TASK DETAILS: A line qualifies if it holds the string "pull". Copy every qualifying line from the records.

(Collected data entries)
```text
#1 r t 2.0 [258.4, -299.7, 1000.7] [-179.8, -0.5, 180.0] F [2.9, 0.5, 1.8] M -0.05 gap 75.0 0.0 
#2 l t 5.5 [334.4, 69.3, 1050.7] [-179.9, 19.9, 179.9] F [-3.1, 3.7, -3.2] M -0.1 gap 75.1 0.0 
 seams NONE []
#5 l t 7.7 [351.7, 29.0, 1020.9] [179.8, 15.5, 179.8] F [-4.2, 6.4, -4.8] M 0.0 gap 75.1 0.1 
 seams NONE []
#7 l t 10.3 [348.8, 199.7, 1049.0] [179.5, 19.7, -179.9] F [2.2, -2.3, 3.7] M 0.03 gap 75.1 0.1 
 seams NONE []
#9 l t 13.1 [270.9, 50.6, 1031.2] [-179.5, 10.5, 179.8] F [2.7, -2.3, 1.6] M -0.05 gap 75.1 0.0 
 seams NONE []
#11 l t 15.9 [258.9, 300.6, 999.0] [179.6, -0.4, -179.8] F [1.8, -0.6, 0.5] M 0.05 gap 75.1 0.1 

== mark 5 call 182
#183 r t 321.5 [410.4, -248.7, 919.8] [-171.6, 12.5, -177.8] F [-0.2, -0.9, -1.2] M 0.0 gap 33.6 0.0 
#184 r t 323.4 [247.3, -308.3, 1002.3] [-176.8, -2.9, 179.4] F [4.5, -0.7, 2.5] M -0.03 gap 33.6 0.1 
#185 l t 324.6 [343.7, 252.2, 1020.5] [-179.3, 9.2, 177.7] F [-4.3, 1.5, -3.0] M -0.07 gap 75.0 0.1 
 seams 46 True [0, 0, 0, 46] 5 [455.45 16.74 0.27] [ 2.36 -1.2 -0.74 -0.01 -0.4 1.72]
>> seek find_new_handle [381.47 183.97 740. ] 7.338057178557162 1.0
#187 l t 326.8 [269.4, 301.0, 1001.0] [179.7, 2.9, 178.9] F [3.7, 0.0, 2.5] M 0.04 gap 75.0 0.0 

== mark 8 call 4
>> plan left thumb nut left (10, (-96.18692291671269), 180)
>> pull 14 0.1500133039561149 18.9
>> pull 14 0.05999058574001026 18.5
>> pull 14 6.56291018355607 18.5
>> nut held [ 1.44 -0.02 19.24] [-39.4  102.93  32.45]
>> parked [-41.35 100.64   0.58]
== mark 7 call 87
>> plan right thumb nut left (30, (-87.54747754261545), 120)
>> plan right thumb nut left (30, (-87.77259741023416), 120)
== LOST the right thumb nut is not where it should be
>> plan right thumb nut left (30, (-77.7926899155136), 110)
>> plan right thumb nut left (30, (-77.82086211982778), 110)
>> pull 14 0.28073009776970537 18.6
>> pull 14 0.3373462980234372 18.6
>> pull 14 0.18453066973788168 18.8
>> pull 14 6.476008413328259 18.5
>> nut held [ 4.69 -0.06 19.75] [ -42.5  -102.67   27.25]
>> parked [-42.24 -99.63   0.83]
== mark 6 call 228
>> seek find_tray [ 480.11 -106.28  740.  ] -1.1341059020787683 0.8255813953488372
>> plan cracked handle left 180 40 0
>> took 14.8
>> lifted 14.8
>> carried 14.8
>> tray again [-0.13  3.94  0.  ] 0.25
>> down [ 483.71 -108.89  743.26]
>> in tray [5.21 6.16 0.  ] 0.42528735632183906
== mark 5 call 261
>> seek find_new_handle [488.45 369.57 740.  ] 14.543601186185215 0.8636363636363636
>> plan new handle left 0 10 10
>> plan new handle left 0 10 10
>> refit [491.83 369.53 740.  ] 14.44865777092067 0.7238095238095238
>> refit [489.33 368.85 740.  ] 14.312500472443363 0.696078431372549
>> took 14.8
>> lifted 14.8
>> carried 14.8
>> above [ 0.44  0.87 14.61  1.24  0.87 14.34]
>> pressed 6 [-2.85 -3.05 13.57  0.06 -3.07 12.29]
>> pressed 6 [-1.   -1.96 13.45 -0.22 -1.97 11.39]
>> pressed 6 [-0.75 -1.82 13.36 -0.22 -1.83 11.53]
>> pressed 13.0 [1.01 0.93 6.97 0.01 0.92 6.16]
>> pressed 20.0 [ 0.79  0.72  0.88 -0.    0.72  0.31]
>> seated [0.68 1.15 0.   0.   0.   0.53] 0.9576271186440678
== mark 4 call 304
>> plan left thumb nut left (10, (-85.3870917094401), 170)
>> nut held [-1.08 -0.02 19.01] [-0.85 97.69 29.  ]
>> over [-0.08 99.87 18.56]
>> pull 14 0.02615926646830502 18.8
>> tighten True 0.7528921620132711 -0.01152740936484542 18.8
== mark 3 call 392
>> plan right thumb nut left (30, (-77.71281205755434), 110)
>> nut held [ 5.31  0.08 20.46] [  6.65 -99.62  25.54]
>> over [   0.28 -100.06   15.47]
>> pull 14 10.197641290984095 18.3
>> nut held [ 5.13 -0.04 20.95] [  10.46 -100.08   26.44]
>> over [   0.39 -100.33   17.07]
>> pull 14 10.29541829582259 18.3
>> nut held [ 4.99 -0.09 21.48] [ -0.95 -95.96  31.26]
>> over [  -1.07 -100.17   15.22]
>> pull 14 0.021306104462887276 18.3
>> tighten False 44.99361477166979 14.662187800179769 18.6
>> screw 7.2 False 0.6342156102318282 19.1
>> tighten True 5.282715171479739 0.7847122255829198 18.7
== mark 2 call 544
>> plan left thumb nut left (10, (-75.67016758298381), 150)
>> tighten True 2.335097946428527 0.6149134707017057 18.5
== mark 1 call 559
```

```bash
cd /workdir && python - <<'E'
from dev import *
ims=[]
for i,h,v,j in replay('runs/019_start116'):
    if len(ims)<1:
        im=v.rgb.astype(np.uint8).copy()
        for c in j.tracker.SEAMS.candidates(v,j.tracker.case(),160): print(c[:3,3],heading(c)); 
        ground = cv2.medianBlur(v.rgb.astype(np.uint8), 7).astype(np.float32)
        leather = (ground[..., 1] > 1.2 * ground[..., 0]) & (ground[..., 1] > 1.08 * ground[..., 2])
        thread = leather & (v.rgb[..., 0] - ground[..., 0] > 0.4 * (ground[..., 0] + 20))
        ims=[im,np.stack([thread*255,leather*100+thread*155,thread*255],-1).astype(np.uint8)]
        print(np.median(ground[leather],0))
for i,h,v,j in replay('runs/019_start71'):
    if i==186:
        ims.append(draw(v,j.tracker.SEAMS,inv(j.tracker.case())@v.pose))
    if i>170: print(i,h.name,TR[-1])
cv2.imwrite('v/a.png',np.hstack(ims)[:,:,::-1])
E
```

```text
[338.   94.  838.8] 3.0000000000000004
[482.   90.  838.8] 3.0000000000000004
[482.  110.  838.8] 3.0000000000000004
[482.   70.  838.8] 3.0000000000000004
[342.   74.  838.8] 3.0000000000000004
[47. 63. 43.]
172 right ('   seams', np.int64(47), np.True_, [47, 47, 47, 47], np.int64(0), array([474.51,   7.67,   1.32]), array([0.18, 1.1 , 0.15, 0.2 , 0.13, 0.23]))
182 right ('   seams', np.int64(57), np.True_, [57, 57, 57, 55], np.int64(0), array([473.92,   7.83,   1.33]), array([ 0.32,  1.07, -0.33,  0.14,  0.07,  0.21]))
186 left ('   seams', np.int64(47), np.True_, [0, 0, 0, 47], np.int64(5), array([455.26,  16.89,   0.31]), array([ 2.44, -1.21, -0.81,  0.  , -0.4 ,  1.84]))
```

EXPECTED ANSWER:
>> pull 14 0.1500133039561149 18.9
>> pull 14 0.05999058574001026 18.5
>> pull 14 6.56291018355607 18.5
>> pull 14 0.28073009776970537 18.6
>> pull 14 0.3373462980234372 18.6
>> pull 14 0.18453066973788168 18.8
>> pull 14 6.476008413328259 18.5
>> pull 14 0.02615926646830502 18.8
>> pull 14 10.197641290984095 18.3
>> pull 14 10.29541829582259 18.3
>> pull 14 0.021306104462887276 18.3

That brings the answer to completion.